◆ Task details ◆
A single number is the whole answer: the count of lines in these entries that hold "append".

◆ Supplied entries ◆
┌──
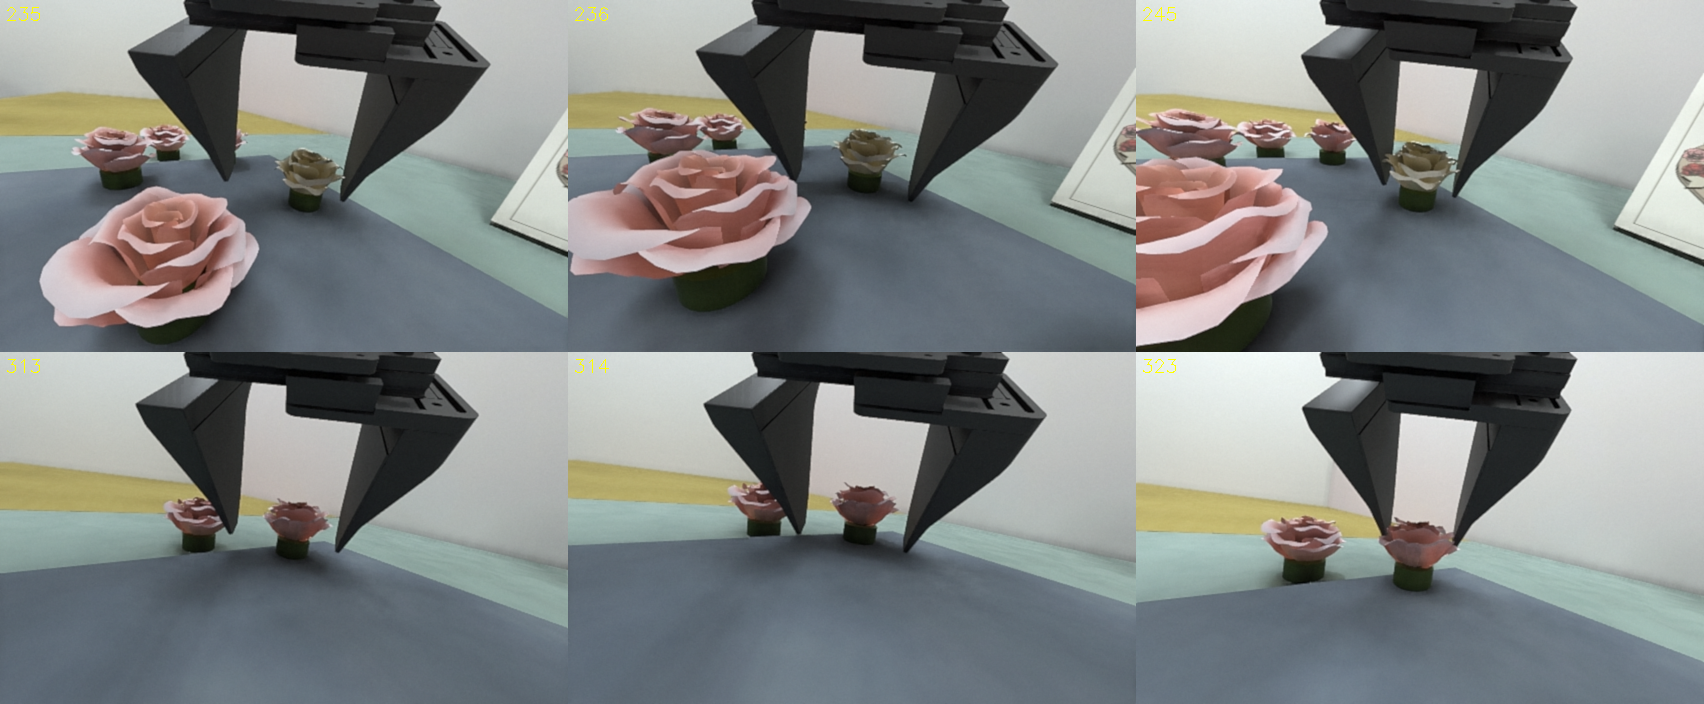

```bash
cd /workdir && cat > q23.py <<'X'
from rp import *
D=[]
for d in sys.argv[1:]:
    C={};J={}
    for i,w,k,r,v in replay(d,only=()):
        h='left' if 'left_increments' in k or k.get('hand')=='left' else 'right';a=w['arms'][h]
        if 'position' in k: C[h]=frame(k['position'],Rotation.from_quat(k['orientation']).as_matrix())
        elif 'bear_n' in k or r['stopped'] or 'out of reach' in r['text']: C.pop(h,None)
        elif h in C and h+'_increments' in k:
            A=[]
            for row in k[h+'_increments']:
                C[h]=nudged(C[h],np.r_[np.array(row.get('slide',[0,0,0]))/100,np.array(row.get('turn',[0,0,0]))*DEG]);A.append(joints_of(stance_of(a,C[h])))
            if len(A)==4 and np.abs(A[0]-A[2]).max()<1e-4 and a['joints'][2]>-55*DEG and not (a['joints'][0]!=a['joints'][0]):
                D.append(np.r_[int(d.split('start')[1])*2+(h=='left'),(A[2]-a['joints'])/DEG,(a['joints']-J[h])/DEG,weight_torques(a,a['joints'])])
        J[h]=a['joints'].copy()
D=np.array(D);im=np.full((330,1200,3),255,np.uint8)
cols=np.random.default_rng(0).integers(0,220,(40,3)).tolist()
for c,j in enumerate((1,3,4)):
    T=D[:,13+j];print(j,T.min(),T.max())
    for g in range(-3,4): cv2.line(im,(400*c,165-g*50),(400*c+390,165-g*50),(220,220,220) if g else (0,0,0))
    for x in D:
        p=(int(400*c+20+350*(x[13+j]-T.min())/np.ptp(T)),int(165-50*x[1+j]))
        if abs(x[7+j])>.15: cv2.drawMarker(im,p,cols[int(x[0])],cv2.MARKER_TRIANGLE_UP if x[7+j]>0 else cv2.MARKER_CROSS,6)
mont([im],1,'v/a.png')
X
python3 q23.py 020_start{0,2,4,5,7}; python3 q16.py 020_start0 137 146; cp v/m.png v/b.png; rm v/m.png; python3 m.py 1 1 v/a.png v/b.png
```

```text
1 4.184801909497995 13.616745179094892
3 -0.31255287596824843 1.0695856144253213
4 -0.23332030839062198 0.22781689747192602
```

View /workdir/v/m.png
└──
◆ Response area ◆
2